Paper

——我想要抓住每一个靠近真切的瞬间

Competitive coordination effect induced solvent-separated ion pairs enable fast Li ion transport and stable solid electrolyte interphase for lithium solid state batteries+

Haofeng Peng (a), Yongqing Yang (a), Guoyu Wang (a), Tong Zhang (a), Ming Zhang (a), Zixuan Fang (a,*), Jintian Wu (c,*), Ziqiang Xu (a), Mengqiang Wu (a,b,**),

This study investigates the independent role of solvent-separated ion pairs (SSIPs) in solid polymer electrolytes (SPEs) by modulating their concentration (0–2.8%) through vinylene carbonate (VC) addition. Results demonstrate that SSIPs, arising from strong competitive coordination, significantly enhance lithium-ion transport and promote a stable, LiF-rich organic/inorganic composite SEI. Consequently, Li||Li cells exhibit 1200 h of stability at 0.1 mA cm⁻², while Li||LFP cells achieve 550 cycles at 0.5C with 96.5% capacity retention and >99.9% Coulombic efficiency. This work elucidates the unique contribution of SSIPs to interfacial stability, providing a novel strategy for high-performance lithium metal batteries.

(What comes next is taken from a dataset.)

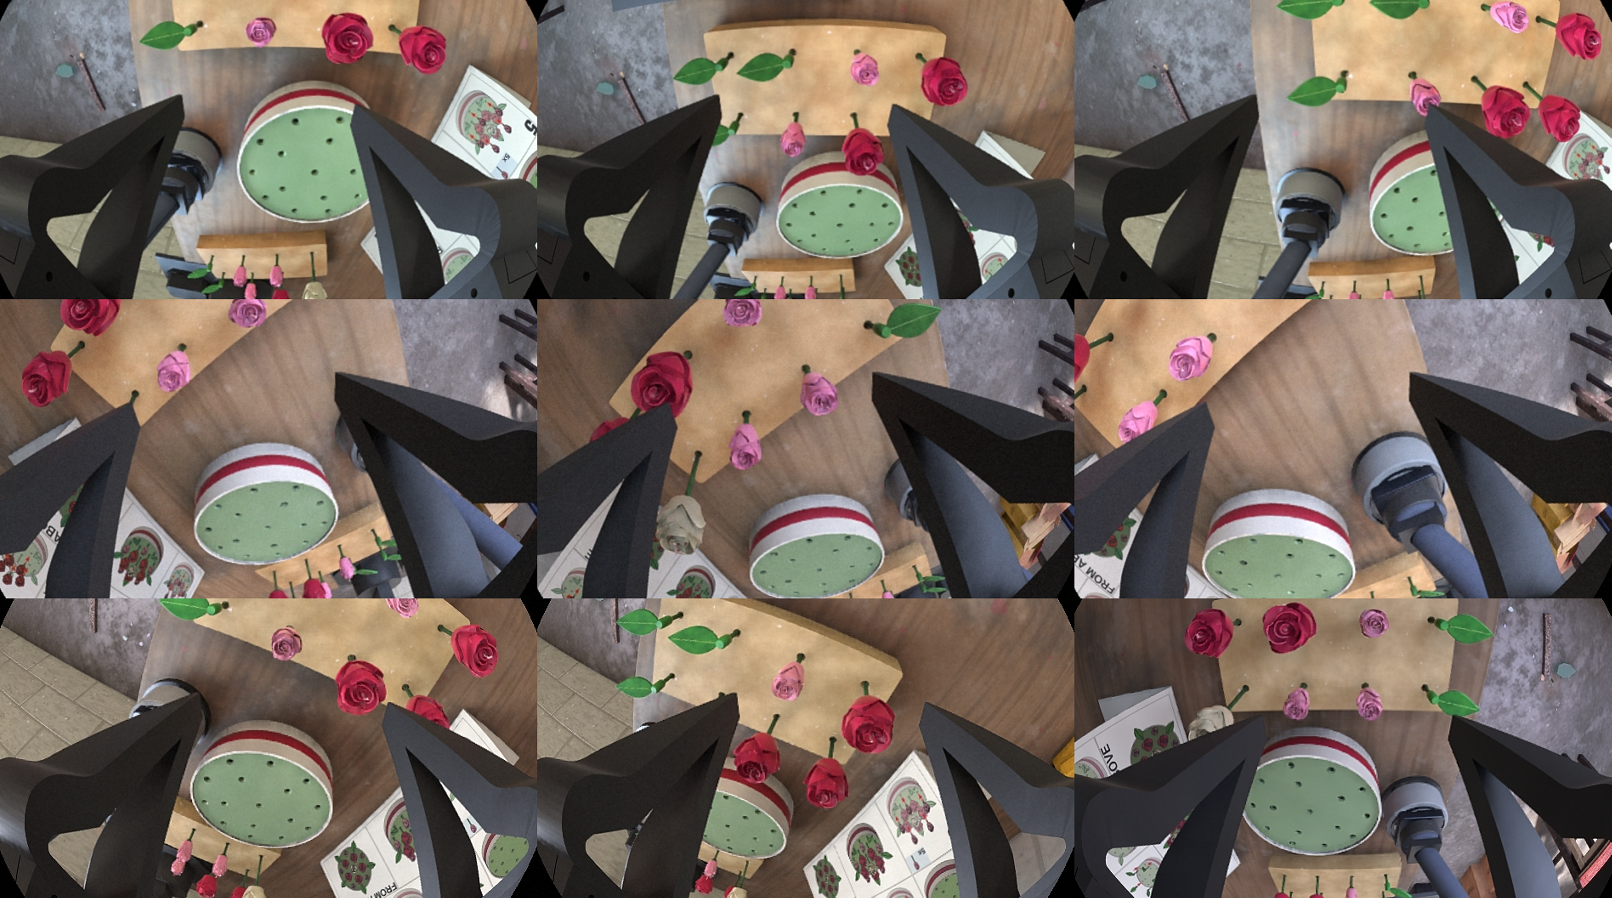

Solvent reconstruction and interfacial fluorination strategy for high-performance polyether lithium metal batteries

Haofeng Peng, Zixuan Fang, Ming Zhang, Mengqiang Wu

Lithium metal batteries using in situ semi-solid-state polyether electrolytes attract attention for their simple fabrication, high energy density, and safety. DOL monomers can undergo lithium salt-initiated polymerization at room temperature, enabling promising PDOL-based electrolytes. However, poor intrinsic properties and low oxidation resistance hinder their practical use. Introducing TTE as a diluent and FEC as an additive enables solvent reconstruction and interfacial fluorination, significantly enhancing performance. Simulations show TTE improves solvent structure and anion coordination, supporting stable Li/Li cycling over 2000 h at 0.1 mA cm⁻². FEC further enables Li/NCM811 cells to deliver 206.3 mAh g⁻¹ at 0.1C and stable cycling at 0.3C.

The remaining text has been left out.